Vielleicht übernimmt es nun die Führung.
Es ist ihre einzige Chance. Nur der Instinkt dieses Tieres kann sie jetzt noch an einen geschützten Ort führen.
Aber wenn es in der Nähe oder in der nächsten halben Stunde so etwas nicht gibt, sind sie am Ende.
Immer wieder streift er den Schnee von sich und seinem Pferd. Und immer mühsamer kommt hinter ihm der Wagen vorwärts. Der Schnee reicht bald bis zu den Radnaben, und der Wagenboden schleift nun durch den Schnee wie ein Schlitten, drückt den Schnee zusammen oder schiebt ihn weg wie ein plumpes Boot das Wasser.

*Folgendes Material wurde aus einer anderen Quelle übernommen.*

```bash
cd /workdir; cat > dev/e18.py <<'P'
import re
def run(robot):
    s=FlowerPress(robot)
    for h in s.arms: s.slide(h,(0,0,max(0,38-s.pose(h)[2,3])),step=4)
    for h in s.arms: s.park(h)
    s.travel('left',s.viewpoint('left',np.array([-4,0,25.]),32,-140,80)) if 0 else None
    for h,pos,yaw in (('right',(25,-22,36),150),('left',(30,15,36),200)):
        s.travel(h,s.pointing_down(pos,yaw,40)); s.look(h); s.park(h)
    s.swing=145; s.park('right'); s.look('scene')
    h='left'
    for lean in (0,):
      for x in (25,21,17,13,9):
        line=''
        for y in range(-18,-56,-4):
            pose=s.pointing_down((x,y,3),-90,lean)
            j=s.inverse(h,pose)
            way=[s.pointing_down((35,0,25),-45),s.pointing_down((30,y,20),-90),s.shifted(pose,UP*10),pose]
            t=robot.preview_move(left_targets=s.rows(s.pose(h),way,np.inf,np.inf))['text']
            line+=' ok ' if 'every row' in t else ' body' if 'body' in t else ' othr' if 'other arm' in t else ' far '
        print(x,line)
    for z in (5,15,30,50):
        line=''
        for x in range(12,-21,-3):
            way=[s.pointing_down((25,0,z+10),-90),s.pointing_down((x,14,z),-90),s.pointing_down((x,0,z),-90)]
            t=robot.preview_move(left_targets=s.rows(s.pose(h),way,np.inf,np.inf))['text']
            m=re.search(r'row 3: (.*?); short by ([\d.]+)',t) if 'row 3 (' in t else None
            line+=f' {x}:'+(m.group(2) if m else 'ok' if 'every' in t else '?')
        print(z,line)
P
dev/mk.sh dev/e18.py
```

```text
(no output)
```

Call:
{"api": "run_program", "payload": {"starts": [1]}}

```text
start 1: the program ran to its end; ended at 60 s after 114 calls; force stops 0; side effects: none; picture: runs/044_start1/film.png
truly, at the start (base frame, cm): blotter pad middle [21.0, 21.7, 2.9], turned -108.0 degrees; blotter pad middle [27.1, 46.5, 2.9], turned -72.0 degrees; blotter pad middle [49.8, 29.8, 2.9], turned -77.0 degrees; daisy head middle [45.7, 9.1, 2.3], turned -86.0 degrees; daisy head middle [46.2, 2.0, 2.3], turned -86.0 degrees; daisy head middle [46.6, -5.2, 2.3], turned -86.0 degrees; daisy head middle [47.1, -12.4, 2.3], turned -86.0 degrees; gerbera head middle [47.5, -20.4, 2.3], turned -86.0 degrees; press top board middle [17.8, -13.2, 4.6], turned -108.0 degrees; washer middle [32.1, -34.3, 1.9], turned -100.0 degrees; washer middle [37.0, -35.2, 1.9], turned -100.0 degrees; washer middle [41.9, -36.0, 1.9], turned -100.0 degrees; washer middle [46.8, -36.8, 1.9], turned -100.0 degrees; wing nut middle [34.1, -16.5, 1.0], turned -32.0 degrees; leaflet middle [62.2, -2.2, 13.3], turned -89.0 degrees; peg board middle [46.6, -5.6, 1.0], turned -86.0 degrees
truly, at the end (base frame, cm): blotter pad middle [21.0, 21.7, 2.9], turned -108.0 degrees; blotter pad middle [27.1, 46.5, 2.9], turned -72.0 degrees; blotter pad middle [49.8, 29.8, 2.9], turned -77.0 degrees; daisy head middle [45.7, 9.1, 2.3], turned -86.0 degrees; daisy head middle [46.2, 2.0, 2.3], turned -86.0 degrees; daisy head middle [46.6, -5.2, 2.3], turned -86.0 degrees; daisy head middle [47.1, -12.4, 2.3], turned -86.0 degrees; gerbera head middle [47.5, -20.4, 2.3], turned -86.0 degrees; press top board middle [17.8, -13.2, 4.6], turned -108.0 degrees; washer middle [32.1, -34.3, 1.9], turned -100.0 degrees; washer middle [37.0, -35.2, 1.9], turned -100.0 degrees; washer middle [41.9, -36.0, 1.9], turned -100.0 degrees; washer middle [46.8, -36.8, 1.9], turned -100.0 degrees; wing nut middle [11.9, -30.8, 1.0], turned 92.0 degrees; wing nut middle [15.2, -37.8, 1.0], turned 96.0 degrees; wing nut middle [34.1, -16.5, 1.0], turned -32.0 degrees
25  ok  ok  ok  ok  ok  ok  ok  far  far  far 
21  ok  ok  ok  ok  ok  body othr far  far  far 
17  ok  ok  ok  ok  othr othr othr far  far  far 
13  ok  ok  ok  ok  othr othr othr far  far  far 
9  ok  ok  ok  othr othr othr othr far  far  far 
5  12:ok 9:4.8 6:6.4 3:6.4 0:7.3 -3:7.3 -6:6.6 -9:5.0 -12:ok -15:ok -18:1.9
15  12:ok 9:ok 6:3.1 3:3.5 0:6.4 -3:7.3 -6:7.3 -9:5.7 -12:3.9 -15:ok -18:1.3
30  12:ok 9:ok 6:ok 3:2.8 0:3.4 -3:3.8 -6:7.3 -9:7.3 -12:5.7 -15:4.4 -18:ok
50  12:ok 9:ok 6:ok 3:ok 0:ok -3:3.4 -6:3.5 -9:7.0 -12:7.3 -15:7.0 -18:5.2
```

Er hält an und ruft dann Orson Latimer und Joseph Clumfield zu, die ja beritten sind wie er: »Bindet eure Lassos am Ring an der Deichselspitze an, und helft den Wagenpferden mit ziehen!«
Seine Stimme ist ohne Schall und Kraft, obwohl er sehr laut ruft. Der dichte Schneefall dämpft alles. Er wird jedoch verstanden. Clumfield und Latimer gehorchen. Schon nach einer Minute ziehen sie weiter. Nun geht es mit dem Wagen etwas besser.
Carpenter lässt dem grauen Wallach, auf dem er sitzt, wieder alle Freiheit.
☆☆☆
Sie haben längst das Gefühl für Zeit, Raum und Richtung verloren, als sie irgendwann begreifen, dass der Schnee, durch den sie ziehen, nicht mehr ganz so hoch ist wie kurz zuvor. Auch scheinen die Flocken nicht ganz so dicht zu fallen.